Think 100 times before you take a decision, but once that decision is taken, stand by it as one man.
— Muhammad Ali Jinnah, born Karachi, 1876
"
This city breaks your heart daily and still you cannot leave it.
— Karachite diaspora proverb

What Kind of City Is This?

Resilient
Bounces back from floods, power cuts, and political crises with the speed of a city that has simply never had the option of not bouncing back.
Entrepreneurial
Street vendors here run multi-generational business dynasties. The informal economy is not an accident. It is the city's first language.
Multilingual
Urdu, Sindhi, Pashto, Balochi, Gujarati, English — all spoken on a single city block, often in the same sentence, without anyone finding this remarkable.
Hospitable
Guests are fed before questions are asked. This is not politeness. It is policy.
Nostalgic
Karachites who leave never fully arrive anywhere else. The city they left lives in them with a specificity that defies geography.
Improvising
When the infrastructure fails — and it will — the city finds another way. This is not stubbornness. It is Karachi's founding philosophy.

Why Karachi Matters

There is a tendency, in cities that are functional and clean and reliably powered, to underestimate what it takes to build a city that is none of those things and yet remains — unmistakably, stubbornly, magnificently — alive. Karachi is the argument against that tendency.

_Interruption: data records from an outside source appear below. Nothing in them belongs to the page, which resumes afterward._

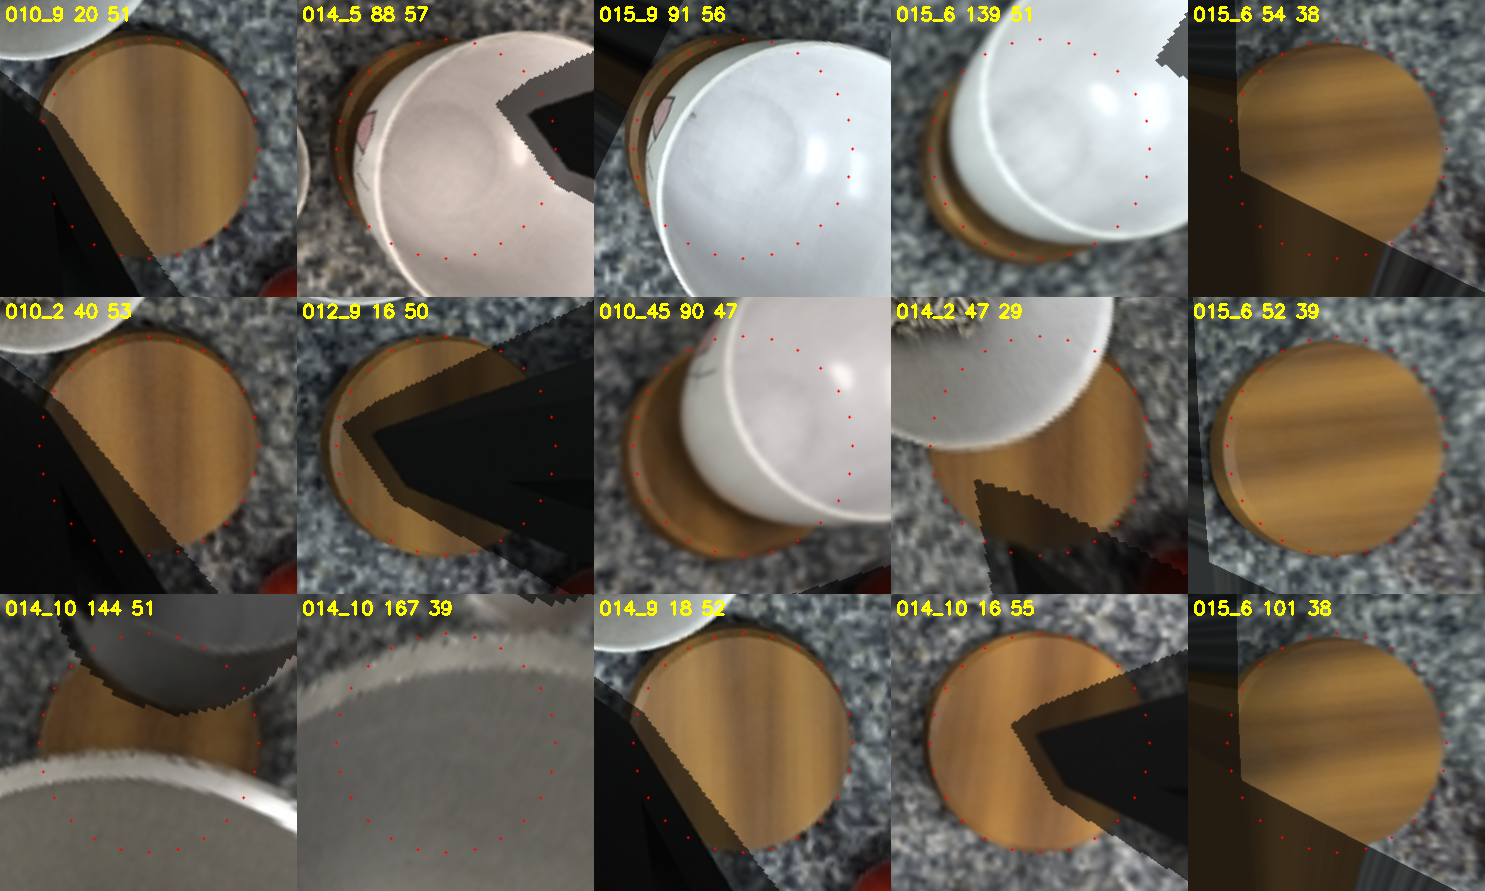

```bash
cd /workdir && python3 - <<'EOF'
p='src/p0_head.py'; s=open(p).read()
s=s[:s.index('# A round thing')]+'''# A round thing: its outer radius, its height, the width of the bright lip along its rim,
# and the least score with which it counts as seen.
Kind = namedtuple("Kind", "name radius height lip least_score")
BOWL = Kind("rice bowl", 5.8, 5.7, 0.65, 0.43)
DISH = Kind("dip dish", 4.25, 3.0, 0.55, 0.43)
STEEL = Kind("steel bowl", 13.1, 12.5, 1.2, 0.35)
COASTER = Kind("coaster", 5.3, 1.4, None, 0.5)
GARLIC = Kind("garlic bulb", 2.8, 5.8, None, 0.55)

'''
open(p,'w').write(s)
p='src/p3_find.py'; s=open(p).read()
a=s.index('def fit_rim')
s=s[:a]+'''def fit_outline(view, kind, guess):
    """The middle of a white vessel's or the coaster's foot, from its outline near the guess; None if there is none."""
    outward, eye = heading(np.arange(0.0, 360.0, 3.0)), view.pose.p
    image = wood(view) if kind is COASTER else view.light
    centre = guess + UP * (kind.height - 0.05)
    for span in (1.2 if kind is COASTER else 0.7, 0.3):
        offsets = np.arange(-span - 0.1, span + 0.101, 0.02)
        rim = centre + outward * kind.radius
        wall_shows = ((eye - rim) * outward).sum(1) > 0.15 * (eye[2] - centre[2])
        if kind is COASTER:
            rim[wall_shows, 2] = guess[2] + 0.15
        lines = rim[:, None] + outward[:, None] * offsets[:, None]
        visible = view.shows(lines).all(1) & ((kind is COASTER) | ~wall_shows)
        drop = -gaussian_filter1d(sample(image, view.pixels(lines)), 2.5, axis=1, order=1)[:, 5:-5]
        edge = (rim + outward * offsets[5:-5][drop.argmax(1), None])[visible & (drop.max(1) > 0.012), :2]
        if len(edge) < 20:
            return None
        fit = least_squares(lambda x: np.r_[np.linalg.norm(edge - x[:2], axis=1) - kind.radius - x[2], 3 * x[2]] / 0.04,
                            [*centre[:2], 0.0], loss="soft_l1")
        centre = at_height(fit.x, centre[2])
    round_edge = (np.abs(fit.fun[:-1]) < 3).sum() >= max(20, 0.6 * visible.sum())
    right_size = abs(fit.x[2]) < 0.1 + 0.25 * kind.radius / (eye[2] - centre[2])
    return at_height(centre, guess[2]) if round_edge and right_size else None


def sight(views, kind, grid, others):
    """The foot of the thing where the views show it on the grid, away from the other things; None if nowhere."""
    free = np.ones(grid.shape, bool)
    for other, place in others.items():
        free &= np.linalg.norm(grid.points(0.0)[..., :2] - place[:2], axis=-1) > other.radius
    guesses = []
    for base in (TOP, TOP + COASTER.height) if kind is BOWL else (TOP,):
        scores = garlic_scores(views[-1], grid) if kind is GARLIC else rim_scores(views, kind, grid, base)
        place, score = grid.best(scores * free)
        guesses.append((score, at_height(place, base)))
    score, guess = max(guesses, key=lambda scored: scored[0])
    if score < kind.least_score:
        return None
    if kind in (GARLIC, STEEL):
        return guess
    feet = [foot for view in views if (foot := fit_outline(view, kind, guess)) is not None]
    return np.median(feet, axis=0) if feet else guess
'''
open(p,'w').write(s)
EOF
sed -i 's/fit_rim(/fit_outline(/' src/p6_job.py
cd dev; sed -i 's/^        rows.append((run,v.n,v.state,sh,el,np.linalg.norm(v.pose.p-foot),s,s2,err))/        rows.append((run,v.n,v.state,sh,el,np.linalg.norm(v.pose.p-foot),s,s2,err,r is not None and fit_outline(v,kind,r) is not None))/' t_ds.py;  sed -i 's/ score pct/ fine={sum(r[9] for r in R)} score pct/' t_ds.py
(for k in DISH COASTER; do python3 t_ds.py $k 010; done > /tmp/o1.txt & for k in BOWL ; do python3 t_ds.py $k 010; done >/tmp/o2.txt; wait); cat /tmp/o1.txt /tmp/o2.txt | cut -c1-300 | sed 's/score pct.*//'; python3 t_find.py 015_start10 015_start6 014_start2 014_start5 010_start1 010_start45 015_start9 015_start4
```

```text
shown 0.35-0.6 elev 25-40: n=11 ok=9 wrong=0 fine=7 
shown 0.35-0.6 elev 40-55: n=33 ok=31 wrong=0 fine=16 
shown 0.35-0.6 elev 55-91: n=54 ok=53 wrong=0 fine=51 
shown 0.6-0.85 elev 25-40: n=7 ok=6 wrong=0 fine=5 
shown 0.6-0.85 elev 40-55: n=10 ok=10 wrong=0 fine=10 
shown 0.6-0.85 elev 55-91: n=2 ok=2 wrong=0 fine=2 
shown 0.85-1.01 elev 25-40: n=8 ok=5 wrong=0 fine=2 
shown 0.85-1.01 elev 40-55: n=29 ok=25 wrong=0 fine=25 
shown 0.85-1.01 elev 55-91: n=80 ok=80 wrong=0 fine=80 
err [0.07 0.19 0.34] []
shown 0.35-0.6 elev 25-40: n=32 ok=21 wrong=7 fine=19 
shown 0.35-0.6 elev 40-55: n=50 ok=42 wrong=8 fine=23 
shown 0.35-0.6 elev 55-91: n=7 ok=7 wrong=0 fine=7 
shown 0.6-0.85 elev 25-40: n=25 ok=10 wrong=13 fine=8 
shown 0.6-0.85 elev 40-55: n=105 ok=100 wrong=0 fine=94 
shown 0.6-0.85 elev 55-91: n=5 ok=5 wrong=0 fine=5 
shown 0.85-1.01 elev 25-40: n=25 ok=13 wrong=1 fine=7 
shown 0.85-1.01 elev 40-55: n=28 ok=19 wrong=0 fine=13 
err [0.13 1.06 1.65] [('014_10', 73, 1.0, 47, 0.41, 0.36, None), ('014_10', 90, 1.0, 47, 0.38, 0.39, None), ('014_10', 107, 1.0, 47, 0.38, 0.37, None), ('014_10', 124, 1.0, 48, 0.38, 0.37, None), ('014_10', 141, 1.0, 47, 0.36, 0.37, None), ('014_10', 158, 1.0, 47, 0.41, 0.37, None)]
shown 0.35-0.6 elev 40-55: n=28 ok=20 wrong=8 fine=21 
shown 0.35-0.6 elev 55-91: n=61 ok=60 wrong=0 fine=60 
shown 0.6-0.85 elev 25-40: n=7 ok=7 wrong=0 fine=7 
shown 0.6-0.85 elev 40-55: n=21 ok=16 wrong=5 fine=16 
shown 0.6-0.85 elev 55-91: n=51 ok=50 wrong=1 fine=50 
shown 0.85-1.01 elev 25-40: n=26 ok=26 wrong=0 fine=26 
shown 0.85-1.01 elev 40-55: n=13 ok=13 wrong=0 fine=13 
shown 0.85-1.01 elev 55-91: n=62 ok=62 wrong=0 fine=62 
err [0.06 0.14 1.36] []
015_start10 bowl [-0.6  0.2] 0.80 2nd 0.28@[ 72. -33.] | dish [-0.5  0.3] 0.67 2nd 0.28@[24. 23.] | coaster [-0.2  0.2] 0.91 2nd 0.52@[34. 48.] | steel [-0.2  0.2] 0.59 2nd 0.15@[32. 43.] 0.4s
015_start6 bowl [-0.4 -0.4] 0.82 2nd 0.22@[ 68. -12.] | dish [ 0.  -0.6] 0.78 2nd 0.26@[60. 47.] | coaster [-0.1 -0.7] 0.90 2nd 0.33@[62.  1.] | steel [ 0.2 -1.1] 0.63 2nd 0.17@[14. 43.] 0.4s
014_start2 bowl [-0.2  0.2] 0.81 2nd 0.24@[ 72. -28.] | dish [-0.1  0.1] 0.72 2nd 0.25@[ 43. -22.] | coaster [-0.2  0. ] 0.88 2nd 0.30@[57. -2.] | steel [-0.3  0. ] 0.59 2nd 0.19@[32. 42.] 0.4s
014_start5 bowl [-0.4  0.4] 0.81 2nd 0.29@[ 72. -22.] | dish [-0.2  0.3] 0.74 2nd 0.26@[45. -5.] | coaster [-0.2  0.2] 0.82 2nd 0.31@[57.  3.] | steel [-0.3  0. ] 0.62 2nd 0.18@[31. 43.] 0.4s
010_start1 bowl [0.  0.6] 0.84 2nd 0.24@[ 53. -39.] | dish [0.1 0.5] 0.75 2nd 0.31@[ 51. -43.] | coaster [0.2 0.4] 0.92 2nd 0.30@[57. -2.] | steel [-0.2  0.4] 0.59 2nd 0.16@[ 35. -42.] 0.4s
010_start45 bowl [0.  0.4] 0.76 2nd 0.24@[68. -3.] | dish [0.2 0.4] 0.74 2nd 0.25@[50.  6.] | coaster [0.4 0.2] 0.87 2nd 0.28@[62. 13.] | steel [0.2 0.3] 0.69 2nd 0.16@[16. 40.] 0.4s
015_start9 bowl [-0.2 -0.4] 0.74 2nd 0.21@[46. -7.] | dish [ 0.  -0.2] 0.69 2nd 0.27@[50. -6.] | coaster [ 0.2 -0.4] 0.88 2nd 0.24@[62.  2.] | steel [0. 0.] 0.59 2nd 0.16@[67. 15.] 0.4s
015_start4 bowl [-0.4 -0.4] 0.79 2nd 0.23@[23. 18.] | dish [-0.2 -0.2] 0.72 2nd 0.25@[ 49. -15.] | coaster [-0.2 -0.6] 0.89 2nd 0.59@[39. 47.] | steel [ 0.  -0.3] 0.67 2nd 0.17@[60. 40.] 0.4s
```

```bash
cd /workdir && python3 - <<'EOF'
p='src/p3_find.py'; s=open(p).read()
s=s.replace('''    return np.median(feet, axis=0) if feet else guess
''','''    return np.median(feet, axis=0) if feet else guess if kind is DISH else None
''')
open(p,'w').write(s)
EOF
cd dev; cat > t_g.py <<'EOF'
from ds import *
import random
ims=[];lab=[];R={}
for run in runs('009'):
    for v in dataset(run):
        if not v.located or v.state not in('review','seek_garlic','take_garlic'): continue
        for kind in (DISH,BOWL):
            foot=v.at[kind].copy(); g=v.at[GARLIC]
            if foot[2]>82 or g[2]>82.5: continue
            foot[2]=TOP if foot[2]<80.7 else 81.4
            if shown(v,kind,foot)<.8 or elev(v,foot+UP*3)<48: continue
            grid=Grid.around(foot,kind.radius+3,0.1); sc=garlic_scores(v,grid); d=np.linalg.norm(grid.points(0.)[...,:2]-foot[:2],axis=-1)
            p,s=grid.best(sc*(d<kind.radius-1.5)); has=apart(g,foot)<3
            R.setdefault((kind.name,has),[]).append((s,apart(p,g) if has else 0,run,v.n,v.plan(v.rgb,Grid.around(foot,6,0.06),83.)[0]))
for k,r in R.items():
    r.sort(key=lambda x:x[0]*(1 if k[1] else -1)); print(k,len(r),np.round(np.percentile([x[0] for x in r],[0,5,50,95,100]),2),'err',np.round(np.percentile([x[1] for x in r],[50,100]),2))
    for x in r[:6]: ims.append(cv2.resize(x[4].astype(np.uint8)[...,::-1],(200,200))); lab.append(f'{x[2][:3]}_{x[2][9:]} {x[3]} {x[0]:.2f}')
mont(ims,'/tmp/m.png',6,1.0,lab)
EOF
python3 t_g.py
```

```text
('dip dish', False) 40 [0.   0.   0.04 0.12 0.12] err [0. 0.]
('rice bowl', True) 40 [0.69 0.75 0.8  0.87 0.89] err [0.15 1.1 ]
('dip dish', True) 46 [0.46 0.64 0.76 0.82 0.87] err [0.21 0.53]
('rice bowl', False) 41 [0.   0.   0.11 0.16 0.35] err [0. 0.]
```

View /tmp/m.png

This is the city that absorbed the shock of Partition — a civilisational rupture that remade South Asia — and kept moving. The city that took in half a million refugees in a year and made them Karachites. The city that operates South Asia's most important port, produces half the country's pharmaceuticals, writes the cheques that fund the national government, and does all of this while managing the kind of infrastructure deficits that would bring other cities to their knees.

It is not an easy city to love from the outside. It does not perform for tourists. It does not have a heritage district scrubbed clean for Instagram. Its contradictions are visible and unresolved: extraordinary wealth and brutal poverty, occasionally within the same block; a coastline that should be the city's crown jewel and has been, in places, reduced to industrial wasteland; a political history that is complicated in the specific way that the histories of contested, diverse, high-stakes cities are always complicated.

But here is what Karachi has that few other cities have: a citizenry that is, at some deep and non-negotiable level, in love with the place. Not uncritically. Not without frustration. But in love — with the biryani and the harbour light and the shrines and the football alleys and the midnight nihari and the old bungalows with the Zoroastrian symbols above the doors and the crocodiles that remember a saint from seven hundred years ago. With the whole impossible, overwhelming, unrepeatable fact of the city.

Karachi doesn't ask if you're ready. It begins.